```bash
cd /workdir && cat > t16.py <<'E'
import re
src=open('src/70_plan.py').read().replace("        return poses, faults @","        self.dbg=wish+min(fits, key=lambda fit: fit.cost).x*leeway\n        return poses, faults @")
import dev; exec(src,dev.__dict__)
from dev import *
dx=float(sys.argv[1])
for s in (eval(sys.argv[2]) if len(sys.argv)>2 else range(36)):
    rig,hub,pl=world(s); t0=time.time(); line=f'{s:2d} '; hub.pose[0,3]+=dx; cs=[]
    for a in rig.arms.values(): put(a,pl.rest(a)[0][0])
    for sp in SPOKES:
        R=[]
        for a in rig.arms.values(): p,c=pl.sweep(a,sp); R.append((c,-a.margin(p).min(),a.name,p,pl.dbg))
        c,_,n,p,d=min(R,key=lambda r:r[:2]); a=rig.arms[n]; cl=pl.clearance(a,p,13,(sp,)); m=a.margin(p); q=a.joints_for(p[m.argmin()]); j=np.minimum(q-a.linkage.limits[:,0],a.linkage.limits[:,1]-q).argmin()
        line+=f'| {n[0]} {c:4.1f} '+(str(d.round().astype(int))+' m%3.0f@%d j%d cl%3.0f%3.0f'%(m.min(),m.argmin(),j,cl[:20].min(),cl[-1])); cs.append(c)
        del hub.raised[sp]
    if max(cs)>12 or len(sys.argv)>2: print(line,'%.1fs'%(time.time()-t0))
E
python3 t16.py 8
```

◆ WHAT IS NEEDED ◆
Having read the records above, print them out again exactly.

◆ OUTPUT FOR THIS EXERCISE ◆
```bash
cd /workdir && cat > t16.py <<'E'
import re
src=open('src/70_plan.py').read().replace("        return poses, faults @","        self.dbg=wish+min(fits, key=lambda fit: fit.cost).x*leeway\n        return poses, faults @")
import dev; exec(src,dev.__dict__)
from dev import *
dx=float(sys.argv[1])
for s in (eval(sys.argv[2]) if len(sys.argv)>2 else range(36)):
    rig,hub,pl=world(s); t0=time.time(); line=f'{s:2d} '; hub.pose[0,3]+=dx; cs=[]
    for a in rig.arms.values(): put(a,pl.rest(a)[0][0])
    for sp in SPOKES:
        R=[]
        for a in rig.arms.values(): p,c=pl.sweep(a,sp); R.append((c,-a.margin(p).min(),a.name,p,pl.dbg))
        c,_,n,p,d=min(R,key=lambda r:r[:2]); a=rig.arms[n]; cl=pl.clearance(a,p,13,(sp,)); m=a.margin(p); q=a.joints_for(p[m.argmin()]); j=np.minimum(q-a.linkage.limits[:,0],a.linkage.limits[:,1]-q).argmin()
        line+=f'| {n[0]} {c:4.1f} '+(str(d.round().astype(int))+' m%3.0f@%d j%d cl%3.0f%3.0f'%(m.min(),m.argmin(),j,cl[:20].min(),cl[-1])); cs.append(c)
        del hub.raised[sp]
    if max(cs)>12 or len(sys.argv)>2: print(line,'%.1fs'%(time.time()-t0))
E
python3 t16.py 8
```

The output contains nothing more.